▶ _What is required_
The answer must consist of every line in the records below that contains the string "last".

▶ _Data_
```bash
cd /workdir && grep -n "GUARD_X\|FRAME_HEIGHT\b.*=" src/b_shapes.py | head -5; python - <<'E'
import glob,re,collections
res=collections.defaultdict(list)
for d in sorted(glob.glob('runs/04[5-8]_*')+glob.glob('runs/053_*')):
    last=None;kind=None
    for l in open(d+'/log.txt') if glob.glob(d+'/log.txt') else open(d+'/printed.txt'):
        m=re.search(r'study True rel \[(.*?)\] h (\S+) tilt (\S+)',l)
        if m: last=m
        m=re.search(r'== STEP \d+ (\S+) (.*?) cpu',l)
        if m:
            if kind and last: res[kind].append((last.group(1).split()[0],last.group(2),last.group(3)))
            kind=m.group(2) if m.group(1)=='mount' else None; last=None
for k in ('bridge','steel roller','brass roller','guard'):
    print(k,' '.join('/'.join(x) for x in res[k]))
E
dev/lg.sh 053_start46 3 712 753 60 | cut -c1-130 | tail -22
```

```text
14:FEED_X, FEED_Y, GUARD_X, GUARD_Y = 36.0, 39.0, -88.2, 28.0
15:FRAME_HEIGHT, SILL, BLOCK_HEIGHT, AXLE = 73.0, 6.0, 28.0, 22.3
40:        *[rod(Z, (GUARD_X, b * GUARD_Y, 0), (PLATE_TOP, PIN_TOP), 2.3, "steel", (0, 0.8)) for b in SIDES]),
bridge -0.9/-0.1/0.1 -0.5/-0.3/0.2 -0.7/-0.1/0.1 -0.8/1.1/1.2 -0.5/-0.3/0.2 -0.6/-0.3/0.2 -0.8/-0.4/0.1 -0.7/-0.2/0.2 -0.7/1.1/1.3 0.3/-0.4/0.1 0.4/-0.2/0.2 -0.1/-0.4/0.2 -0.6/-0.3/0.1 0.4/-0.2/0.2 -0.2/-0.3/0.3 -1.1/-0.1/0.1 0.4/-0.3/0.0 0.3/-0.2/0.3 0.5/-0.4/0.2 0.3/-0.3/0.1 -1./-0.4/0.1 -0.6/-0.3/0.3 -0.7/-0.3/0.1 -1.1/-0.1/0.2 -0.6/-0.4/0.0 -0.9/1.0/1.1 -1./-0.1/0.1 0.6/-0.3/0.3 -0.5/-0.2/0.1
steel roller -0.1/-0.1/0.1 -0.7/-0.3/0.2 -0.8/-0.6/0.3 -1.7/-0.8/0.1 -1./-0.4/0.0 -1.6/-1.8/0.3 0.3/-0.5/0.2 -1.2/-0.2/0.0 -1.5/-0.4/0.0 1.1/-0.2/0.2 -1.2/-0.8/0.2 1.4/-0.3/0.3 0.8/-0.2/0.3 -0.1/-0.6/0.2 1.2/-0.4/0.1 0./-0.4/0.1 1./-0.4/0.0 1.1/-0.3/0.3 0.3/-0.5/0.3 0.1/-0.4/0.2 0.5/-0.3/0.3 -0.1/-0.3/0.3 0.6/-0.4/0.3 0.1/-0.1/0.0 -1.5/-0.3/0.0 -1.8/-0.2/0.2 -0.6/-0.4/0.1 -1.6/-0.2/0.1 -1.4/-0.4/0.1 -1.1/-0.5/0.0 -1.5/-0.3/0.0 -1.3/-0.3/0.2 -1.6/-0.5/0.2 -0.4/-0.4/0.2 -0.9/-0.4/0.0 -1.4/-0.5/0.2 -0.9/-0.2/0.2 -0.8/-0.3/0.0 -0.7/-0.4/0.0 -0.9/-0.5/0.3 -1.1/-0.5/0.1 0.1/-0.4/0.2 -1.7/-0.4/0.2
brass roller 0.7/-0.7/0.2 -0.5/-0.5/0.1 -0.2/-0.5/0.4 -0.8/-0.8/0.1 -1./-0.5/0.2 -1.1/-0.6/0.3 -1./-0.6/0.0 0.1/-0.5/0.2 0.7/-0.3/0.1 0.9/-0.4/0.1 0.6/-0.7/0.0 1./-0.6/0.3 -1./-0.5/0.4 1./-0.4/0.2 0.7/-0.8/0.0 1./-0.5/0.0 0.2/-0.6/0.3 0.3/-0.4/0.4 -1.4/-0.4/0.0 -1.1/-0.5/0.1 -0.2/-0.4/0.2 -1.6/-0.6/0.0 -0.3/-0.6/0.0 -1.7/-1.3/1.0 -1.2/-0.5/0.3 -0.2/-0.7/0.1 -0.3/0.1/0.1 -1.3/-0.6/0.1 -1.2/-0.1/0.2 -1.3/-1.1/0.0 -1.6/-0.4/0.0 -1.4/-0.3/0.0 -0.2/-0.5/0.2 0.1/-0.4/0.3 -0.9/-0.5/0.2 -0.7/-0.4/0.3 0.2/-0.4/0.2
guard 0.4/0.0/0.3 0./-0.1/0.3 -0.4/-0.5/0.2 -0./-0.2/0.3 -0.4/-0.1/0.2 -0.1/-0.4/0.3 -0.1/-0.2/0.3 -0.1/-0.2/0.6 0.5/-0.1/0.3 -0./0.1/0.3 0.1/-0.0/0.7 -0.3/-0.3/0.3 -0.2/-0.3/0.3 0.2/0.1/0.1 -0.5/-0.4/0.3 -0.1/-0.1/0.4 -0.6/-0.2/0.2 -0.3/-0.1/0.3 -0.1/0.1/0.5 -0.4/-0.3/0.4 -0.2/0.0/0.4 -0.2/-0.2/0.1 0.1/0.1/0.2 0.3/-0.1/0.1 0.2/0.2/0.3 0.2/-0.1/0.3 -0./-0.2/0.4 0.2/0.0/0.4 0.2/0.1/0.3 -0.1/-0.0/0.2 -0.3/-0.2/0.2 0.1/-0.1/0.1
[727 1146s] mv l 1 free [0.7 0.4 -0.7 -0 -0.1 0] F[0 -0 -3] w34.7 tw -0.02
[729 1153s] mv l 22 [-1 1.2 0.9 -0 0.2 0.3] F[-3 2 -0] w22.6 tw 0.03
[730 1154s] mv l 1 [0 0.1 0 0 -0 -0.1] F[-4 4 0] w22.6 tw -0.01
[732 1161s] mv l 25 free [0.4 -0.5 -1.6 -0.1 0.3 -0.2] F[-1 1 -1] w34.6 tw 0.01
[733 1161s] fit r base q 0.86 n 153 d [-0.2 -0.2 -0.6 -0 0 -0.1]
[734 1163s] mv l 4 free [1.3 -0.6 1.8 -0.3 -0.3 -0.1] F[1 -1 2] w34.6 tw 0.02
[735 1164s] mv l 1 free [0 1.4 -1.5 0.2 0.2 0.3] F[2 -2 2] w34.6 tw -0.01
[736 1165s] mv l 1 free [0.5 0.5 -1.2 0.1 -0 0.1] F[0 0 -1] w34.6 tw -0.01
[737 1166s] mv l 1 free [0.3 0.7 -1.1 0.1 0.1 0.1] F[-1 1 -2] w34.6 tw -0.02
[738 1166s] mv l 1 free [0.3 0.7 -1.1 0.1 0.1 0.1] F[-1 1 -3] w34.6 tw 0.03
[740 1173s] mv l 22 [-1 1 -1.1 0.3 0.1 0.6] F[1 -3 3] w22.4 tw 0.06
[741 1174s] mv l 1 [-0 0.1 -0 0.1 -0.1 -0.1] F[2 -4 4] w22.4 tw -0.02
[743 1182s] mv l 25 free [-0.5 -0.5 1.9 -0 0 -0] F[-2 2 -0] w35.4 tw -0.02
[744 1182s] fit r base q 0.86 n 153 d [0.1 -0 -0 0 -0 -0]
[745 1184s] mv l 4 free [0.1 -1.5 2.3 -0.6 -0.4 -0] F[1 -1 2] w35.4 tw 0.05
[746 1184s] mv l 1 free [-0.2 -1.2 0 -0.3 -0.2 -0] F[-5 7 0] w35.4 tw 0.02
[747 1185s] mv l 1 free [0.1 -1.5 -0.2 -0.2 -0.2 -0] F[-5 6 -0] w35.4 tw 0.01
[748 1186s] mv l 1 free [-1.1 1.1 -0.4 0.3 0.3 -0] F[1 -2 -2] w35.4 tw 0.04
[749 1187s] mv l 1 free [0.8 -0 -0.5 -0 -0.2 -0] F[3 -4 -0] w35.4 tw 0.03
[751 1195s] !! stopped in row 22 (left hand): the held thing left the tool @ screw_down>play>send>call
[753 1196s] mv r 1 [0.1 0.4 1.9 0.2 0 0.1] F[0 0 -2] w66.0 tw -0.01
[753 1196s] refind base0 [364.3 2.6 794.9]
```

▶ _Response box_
    last=None;kind=None
        if m: last=m
            if kind and last: res[kind].append((last.group(1).split()[0],last.group(2),last.group(3)))
            kind=m.group(2) if m.group(1)=='mount' else None; last=None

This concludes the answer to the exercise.